Theonella sponges represent an extraordinary source of bioactive secondary metabolites, particularly peptides and macrolides. Swinholide A (1) was the first symmetric 44-membered macrolide to be isolated from the Red Sea marine sponge Theonella swinhoei [1], and then demonstrated as product of biochemistry of symbiontic microorganisms [2]. The structure was first assigned as a monomer, revised later to a symmetric cyclic dimer [3], followed by determination of its stereochemistry [4–6]. Swinholide A (1) displays impressive biological properties including antifungal activity and potent cytotoxicity against a number of tumor cells. Its mechanism of action has been clarified in detail and its activity has been attributed to its ability to dimerize actin and disrupt the actin cytoskeleton [7–9]. Today, swinholide A is one of the better-characterized membrane permeable and specific inhibitors of actin filament networks and is actively used in cell biology studies [10].
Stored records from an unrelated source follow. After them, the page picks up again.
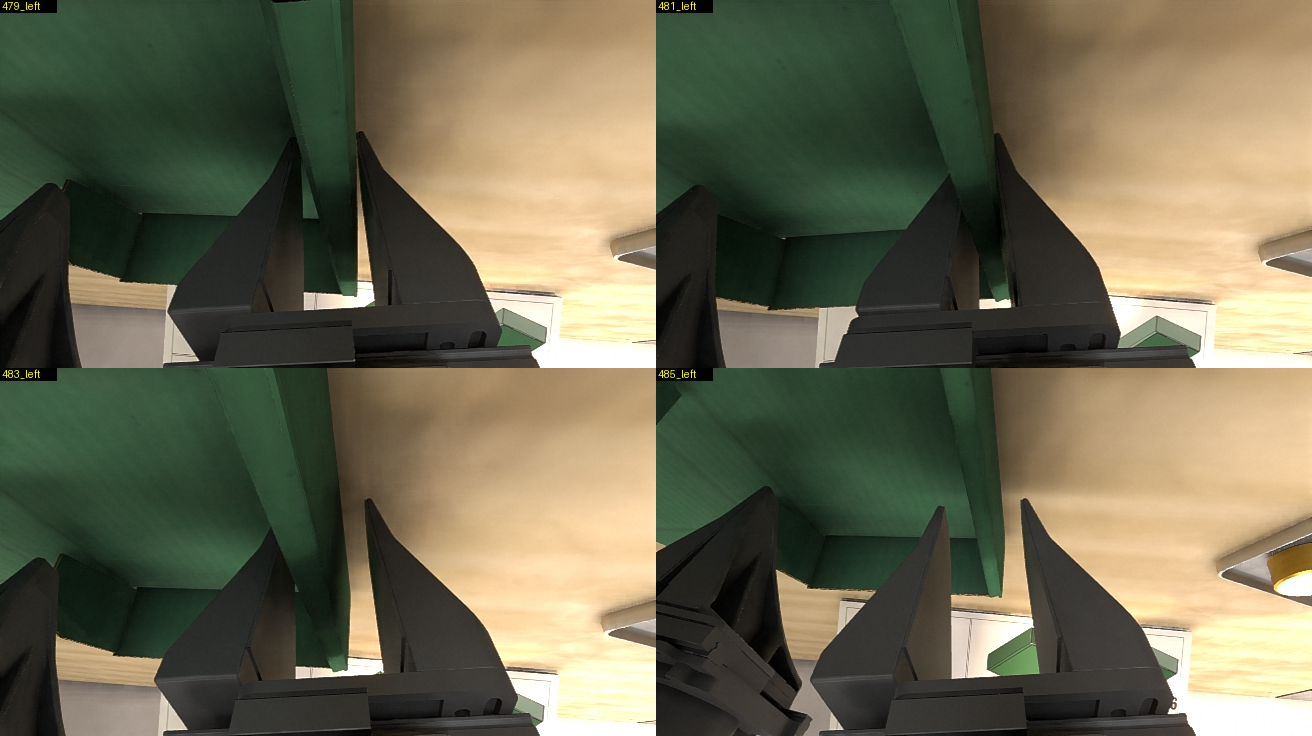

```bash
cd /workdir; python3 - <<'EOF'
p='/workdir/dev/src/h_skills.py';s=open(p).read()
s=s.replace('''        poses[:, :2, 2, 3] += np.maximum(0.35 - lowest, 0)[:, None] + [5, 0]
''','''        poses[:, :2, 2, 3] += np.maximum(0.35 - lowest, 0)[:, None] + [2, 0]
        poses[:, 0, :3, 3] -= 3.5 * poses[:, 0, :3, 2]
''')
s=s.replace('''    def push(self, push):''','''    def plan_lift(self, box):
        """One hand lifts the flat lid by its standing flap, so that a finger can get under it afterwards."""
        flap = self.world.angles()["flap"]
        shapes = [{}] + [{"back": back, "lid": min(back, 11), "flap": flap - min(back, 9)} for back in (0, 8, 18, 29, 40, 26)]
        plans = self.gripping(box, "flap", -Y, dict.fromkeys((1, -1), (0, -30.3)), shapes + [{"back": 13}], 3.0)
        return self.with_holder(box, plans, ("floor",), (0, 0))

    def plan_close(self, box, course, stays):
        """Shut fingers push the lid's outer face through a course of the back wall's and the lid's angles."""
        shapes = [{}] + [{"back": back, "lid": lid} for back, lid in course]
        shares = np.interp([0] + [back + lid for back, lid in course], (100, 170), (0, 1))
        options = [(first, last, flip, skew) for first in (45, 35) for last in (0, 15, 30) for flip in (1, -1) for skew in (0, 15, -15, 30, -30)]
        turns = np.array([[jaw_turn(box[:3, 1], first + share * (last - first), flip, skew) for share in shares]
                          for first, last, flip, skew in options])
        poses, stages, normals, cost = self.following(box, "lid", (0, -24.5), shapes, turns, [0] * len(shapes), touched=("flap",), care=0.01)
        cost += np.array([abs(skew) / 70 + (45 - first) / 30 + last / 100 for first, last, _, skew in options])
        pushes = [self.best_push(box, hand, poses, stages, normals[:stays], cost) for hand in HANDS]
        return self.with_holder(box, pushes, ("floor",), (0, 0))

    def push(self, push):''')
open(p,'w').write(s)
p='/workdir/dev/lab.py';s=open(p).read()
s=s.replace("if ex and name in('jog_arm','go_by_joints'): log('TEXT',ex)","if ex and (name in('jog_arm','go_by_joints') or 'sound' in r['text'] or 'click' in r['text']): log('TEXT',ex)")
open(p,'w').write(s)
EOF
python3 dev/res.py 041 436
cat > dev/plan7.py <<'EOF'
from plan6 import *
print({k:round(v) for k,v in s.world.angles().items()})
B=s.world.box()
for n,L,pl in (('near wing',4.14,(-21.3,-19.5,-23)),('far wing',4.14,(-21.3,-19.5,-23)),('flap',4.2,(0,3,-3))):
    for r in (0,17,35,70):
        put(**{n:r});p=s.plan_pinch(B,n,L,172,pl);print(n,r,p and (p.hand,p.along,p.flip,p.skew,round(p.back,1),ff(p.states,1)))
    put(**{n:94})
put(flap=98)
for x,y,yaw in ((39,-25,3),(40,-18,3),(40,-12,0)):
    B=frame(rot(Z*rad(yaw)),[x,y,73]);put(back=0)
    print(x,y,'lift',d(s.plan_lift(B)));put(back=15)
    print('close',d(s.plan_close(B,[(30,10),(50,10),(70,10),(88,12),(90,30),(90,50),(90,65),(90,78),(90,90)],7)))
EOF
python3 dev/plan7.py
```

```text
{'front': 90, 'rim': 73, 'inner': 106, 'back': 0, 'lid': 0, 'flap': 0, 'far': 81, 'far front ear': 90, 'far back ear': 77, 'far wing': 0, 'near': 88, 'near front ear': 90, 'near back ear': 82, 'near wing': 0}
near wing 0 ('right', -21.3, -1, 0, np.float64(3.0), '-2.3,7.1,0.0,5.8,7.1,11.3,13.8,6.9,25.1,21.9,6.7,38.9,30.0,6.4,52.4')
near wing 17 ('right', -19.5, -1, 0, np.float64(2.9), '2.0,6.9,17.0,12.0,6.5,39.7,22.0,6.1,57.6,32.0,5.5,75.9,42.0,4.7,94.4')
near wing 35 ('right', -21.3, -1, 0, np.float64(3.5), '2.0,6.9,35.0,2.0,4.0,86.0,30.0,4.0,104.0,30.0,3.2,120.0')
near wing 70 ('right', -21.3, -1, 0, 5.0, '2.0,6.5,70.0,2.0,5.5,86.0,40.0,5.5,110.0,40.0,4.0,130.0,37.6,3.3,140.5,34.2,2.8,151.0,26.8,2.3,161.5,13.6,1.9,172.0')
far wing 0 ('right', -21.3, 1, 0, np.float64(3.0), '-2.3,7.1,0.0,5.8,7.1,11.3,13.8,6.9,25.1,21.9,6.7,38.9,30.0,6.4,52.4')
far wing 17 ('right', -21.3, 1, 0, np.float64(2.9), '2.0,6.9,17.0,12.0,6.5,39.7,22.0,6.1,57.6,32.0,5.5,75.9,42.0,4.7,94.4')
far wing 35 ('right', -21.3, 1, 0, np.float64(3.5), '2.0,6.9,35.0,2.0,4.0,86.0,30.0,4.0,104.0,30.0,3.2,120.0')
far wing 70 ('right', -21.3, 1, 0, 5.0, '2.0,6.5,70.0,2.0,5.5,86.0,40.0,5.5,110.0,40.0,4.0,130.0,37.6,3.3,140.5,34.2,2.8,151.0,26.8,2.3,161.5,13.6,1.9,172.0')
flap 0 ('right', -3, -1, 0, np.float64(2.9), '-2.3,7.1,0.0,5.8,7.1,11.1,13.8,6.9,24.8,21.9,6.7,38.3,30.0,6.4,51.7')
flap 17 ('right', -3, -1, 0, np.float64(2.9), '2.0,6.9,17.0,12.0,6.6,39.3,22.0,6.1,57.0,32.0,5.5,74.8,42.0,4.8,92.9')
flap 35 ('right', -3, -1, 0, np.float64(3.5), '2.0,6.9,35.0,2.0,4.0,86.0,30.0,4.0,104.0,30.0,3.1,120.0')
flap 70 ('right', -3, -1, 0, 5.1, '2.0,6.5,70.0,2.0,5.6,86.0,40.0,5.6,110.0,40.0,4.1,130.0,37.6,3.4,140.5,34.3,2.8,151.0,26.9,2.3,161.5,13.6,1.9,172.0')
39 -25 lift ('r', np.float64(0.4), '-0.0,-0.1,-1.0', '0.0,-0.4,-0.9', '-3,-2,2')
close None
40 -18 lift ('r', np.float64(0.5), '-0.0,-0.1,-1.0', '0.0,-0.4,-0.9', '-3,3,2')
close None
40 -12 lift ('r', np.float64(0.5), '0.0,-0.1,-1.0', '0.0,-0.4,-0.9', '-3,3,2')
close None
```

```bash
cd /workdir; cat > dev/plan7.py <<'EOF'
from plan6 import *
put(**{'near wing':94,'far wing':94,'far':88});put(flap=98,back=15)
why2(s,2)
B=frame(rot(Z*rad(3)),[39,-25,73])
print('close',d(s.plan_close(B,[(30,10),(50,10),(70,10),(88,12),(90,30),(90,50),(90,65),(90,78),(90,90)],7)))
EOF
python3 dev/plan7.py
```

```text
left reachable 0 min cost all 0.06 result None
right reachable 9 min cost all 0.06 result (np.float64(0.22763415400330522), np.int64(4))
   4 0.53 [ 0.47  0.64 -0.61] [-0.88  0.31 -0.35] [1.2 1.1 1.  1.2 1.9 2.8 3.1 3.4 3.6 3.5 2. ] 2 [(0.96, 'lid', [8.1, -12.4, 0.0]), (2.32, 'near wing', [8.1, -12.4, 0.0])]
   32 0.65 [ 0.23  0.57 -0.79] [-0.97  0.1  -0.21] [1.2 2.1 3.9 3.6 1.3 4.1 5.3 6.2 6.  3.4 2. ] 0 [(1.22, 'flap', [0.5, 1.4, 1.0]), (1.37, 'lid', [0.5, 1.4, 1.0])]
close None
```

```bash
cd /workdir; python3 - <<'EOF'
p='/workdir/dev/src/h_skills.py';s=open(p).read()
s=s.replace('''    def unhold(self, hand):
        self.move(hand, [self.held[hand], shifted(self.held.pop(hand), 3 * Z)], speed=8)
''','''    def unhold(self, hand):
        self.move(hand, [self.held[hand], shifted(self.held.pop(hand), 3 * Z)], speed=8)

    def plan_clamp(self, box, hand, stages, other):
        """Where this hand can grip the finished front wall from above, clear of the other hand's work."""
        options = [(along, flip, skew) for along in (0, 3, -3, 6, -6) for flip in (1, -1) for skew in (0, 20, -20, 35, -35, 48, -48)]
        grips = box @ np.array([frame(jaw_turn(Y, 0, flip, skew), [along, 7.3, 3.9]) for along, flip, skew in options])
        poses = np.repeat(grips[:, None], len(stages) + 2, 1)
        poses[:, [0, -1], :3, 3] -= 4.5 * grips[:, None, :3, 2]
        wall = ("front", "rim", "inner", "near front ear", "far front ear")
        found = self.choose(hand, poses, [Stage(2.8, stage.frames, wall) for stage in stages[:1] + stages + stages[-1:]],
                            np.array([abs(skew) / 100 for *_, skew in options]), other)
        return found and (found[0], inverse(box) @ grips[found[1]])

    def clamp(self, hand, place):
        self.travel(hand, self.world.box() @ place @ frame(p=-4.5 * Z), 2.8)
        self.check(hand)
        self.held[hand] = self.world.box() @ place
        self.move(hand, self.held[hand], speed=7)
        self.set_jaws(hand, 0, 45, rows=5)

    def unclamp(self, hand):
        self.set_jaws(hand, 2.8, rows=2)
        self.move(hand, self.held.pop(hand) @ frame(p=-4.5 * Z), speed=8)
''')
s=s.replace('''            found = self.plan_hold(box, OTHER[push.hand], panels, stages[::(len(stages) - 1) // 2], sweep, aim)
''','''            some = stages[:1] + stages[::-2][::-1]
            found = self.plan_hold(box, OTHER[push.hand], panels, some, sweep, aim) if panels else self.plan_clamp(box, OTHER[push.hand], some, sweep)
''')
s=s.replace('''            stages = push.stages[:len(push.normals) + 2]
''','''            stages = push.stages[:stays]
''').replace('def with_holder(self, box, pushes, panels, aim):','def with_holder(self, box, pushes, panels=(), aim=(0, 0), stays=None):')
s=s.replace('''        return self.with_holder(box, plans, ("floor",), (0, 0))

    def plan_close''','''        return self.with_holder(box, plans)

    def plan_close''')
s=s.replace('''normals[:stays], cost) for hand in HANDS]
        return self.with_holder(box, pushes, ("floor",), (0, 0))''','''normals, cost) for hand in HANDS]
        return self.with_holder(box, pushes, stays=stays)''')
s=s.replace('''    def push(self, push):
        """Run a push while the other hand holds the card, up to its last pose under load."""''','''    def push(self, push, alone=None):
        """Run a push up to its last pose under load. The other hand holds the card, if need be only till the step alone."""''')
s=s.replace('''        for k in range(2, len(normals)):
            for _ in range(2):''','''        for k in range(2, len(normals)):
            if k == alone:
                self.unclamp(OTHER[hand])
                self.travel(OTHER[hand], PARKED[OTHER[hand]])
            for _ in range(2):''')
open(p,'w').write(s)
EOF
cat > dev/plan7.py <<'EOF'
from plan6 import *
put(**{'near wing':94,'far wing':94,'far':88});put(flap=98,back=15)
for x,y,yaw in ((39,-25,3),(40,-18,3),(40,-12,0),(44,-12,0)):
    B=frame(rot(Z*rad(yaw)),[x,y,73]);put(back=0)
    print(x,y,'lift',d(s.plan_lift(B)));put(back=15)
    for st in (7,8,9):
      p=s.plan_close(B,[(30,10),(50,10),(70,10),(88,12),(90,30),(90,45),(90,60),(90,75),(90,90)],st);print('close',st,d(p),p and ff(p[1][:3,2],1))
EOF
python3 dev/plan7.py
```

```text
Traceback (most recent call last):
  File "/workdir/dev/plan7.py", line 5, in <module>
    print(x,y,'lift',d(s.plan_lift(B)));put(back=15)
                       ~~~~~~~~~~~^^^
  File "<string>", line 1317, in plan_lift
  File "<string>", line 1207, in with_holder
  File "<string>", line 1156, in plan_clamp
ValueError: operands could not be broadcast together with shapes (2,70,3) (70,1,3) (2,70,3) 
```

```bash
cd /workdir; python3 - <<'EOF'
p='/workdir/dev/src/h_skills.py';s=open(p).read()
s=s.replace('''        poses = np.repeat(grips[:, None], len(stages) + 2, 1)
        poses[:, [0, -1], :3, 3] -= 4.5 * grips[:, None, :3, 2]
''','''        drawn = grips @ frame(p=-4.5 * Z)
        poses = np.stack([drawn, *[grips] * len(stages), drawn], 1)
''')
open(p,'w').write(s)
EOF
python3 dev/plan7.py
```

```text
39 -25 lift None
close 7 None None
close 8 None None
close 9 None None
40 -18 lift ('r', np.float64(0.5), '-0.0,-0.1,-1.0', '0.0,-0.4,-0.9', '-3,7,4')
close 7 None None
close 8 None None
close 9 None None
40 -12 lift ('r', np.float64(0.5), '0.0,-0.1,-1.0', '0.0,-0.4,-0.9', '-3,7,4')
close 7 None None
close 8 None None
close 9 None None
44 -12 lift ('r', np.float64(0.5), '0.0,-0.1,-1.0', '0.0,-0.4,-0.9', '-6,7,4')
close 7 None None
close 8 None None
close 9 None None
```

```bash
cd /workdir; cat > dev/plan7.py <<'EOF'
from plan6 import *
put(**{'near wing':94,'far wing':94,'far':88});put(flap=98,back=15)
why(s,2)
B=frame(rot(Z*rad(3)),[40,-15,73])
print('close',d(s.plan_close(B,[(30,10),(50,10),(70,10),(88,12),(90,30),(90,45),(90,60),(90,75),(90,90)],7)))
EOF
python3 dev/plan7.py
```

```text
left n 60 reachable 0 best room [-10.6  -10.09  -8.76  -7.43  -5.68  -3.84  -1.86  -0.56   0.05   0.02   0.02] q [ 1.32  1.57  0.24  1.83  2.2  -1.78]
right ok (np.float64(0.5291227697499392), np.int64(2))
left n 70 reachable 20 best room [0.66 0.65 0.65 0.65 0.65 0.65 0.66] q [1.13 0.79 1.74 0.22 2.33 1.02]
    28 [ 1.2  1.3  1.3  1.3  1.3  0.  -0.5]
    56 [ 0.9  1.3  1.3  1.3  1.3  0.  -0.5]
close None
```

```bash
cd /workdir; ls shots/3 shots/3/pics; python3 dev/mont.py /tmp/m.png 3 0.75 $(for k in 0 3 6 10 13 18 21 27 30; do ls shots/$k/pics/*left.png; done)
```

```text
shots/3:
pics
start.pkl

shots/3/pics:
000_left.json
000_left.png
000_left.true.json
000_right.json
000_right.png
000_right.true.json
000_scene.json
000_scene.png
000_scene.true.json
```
Several derivatives of swinholide A were reported in the literature. They differ from the parent compound in the carbon backbone as in misakinolides [11–13] and hurghadolide [14] which feature a 40- and 42-membered dilactone structure, respectively, in the regiochemistry of the ring closure as in isoswinholide A [15], in the glycosidation, as in ankaraholides A and B [2], in the monomeric structure of preswinholide A [16], and in the different symmetric or asymmetric functionalization of the carbon backbone as in swinholides B (16′-demethyl) [15], C (29′-O-demethyl) [15], D (15′-O-demethyl) [17], E (6′-hydroxy) [17], F (2′-Z conformer) [17], G (20′-demethyl) [17], H (7,7′-O-dimethyl) [18] and I (26′-hydroxy) [14].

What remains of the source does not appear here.